There's a recurring debate on my campus about mandating a certain number of 200 level classes for a degree.  Advocates tend to frame the argument around academic rigor. 200 level classes are more rigorous than 100, the argument goes, so we should require some 200 levels in every program to ensure that students are appropriately challenged.

The argument strikes me as hinging on the premise.  If the premise about course numbers correlating with rigor is correct, then the argument makes sense.  But I’m not sure the premise is correct.

For example, in my own discipline of political science, “Intro to International Relations” would usually be a 100, and “American Foreign Policy” would be a 200.  It's not clear to me that the latter is “harder” in any meaningful way. It's narrower, but that's not the same thing.

And that's within a single discipline.  Across the curriculum, it gets weirder. Is Literature by Women more or less rigorous than Calculus III?  More to the point, how do you know?

(Theoretically, one could use Bloom’s taxonomy.  But I’d be hard-pressed to claim that most of the people on either side of the argument use that.)
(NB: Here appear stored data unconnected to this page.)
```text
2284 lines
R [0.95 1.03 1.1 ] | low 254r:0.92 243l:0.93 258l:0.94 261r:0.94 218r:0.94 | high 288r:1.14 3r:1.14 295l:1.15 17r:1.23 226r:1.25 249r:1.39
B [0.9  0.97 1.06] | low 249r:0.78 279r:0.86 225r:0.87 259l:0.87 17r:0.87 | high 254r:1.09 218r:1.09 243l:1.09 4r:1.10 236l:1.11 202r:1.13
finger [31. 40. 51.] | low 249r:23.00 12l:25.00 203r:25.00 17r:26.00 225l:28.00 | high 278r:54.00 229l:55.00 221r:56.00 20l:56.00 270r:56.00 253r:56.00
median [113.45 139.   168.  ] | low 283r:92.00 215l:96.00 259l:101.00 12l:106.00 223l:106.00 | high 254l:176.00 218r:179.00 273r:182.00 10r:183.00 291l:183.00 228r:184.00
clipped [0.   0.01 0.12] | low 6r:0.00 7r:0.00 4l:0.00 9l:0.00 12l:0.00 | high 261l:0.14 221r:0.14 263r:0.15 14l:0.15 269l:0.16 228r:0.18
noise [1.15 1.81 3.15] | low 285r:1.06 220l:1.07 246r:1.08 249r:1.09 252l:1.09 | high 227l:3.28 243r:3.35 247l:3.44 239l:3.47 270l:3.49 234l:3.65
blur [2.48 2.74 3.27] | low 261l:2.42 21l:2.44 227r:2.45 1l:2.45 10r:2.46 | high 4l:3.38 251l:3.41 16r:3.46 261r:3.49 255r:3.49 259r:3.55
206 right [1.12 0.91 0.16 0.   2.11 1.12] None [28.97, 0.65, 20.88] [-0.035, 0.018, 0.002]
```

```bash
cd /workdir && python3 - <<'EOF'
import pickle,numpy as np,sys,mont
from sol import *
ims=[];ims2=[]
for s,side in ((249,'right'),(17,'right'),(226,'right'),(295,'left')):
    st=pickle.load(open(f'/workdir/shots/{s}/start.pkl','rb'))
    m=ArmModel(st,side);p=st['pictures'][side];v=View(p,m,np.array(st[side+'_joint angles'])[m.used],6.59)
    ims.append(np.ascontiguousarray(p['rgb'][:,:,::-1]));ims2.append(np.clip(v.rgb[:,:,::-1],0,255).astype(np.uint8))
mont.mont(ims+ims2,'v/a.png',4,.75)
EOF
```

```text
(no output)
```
Outside of strictly linear progressions, course numbers signify different things.  They could signal rigor. They could signal an expectation of previous knowledge picked up in a prerequisite.  Or they could signal greater specificity of topic, as opposed to a broader survey at the 100 level. Specificity can allow for rigor, but it certainly doesn't guarantee it.

The arbitrariness of course numbers becomes clearer when we negotiate transfer agreements with four year schools.  It's not unusual to see courses we designate as 200 labeled as 300 there. That way, they don't have to “give away” credits.  Put differently, they can force students to pay for the same course twice. (Statewide transfer rules don't necessarily apply to courses in the major.). In the absence of a widespread understanding of what numbers mean -- or a central authority to assign them -- they become tools for other purposes.

I understand the argument for requiring a certain number of 200 level courses, and would support it if I thought that was what the numbers meant.  But I’m just not sure that’s true.

Wise and wordly readers, what do you understand course numbers to mean?